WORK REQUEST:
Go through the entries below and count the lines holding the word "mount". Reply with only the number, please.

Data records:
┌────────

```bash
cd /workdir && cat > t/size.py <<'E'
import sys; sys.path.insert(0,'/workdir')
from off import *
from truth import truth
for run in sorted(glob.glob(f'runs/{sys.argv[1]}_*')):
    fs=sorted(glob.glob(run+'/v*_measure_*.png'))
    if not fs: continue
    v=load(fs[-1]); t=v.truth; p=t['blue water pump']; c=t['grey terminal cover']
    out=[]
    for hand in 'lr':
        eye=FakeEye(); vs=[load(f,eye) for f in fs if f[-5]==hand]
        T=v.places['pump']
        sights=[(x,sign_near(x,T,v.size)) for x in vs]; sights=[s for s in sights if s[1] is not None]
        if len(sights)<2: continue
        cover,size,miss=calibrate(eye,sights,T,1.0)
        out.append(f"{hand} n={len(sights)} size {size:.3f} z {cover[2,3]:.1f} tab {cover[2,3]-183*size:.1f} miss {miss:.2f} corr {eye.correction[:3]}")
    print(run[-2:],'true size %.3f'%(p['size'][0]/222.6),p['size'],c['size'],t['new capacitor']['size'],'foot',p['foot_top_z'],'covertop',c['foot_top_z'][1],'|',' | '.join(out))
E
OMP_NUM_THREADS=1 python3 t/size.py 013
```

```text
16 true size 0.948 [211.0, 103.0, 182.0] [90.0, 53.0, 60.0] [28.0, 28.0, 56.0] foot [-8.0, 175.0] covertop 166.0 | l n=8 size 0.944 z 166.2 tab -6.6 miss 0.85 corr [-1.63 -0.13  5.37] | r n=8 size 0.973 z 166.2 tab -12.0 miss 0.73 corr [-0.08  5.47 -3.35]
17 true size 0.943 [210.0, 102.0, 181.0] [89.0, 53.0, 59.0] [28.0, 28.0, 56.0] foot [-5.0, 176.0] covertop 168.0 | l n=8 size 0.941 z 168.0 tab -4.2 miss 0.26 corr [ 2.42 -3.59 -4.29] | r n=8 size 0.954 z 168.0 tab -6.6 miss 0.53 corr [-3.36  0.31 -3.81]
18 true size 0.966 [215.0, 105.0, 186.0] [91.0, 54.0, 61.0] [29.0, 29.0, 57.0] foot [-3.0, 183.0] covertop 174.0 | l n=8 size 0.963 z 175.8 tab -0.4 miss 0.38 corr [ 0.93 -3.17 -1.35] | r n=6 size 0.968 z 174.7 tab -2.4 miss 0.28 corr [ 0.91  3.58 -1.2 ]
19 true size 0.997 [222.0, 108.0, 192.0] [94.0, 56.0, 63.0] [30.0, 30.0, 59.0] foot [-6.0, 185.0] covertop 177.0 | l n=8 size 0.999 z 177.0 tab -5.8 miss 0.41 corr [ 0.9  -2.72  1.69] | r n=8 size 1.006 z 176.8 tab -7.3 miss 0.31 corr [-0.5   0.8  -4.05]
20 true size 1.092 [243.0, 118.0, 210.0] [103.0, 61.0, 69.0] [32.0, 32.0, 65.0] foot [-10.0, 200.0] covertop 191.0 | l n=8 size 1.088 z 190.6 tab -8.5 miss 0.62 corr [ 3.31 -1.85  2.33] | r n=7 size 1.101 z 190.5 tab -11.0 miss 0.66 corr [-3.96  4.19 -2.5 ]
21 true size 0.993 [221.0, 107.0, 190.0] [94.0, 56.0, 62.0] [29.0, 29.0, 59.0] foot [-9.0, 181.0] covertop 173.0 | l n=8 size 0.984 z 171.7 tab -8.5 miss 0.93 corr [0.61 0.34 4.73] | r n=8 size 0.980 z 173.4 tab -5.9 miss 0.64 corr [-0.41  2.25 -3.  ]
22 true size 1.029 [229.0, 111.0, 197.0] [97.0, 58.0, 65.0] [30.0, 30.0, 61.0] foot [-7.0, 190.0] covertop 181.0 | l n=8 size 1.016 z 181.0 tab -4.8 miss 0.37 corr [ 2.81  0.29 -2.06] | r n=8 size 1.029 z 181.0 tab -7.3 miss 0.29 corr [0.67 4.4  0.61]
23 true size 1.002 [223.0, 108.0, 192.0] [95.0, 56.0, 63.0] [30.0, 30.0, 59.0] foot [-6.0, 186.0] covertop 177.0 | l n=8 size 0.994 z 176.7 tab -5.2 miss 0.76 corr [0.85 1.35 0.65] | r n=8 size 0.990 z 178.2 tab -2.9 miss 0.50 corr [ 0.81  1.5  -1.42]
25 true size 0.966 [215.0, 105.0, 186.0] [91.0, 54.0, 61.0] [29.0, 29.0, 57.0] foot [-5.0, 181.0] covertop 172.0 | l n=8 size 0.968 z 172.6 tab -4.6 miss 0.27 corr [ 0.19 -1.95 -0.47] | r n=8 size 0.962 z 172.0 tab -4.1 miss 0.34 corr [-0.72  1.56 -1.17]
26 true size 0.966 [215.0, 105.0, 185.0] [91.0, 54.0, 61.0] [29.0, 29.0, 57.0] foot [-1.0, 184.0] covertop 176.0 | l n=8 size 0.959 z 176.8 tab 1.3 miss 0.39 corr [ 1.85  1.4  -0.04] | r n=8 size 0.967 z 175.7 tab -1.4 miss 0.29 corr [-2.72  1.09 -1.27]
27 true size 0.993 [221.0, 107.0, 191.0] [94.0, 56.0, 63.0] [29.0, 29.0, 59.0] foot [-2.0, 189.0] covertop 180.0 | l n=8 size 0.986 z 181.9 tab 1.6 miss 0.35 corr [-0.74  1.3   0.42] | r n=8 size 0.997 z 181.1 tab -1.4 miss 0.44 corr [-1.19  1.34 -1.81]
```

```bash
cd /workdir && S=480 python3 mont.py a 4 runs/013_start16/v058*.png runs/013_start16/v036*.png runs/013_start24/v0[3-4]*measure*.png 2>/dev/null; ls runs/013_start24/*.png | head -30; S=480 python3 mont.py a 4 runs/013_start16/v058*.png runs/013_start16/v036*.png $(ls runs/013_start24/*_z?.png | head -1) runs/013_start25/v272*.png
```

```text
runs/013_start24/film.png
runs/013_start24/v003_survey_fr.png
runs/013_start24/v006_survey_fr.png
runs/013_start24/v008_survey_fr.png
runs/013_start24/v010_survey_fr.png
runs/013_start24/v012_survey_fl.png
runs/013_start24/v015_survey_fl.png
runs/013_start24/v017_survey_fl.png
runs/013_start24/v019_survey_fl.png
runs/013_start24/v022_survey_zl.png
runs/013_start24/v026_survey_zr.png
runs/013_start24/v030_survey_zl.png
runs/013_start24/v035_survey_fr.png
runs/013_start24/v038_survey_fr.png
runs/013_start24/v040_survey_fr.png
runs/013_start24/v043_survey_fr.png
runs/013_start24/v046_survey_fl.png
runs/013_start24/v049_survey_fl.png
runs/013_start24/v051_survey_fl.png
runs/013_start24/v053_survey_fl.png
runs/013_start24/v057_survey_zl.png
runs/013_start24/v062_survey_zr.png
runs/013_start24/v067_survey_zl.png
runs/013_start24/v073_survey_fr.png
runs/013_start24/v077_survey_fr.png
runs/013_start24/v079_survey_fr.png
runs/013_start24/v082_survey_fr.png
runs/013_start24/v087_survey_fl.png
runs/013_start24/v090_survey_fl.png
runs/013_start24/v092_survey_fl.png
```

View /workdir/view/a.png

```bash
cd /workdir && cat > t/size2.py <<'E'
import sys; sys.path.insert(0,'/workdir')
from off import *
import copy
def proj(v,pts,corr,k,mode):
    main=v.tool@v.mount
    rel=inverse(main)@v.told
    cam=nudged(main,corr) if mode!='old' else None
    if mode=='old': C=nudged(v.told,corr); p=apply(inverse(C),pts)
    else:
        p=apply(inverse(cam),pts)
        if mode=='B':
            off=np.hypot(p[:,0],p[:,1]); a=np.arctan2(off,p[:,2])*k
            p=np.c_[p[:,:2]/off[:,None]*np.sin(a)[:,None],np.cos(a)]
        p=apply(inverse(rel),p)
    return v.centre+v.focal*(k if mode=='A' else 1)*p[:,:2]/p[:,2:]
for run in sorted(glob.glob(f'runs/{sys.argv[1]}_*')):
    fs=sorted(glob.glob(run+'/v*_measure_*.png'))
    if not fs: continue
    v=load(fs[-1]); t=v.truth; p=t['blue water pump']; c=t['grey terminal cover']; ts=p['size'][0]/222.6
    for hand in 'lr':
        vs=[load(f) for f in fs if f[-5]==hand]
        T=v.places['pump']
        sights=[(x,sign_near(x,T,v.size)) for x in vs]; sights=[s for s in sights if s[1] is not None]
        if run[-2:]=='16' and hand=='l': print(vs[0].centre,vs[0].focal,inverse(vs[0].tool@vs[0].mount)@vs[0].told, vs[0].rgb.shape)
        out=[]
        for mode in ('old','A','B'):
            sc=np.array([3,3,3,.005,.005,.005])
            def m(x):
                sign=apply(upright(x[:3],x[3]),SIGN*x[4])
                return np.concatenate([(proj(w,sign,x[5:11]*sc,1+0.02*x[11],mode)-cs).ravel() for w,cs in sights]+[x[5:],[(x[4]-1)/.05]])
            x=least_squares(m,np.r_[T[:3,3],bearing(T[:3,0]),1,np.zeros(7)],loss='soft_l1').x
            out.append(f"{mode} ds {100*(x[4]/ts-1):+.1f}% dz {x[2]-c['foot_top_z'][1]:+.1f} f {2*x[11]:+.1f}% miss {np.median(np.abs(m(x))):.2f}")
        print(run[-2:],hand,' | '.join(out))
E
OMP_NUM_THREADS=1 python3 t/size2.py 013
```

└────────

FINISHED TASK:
2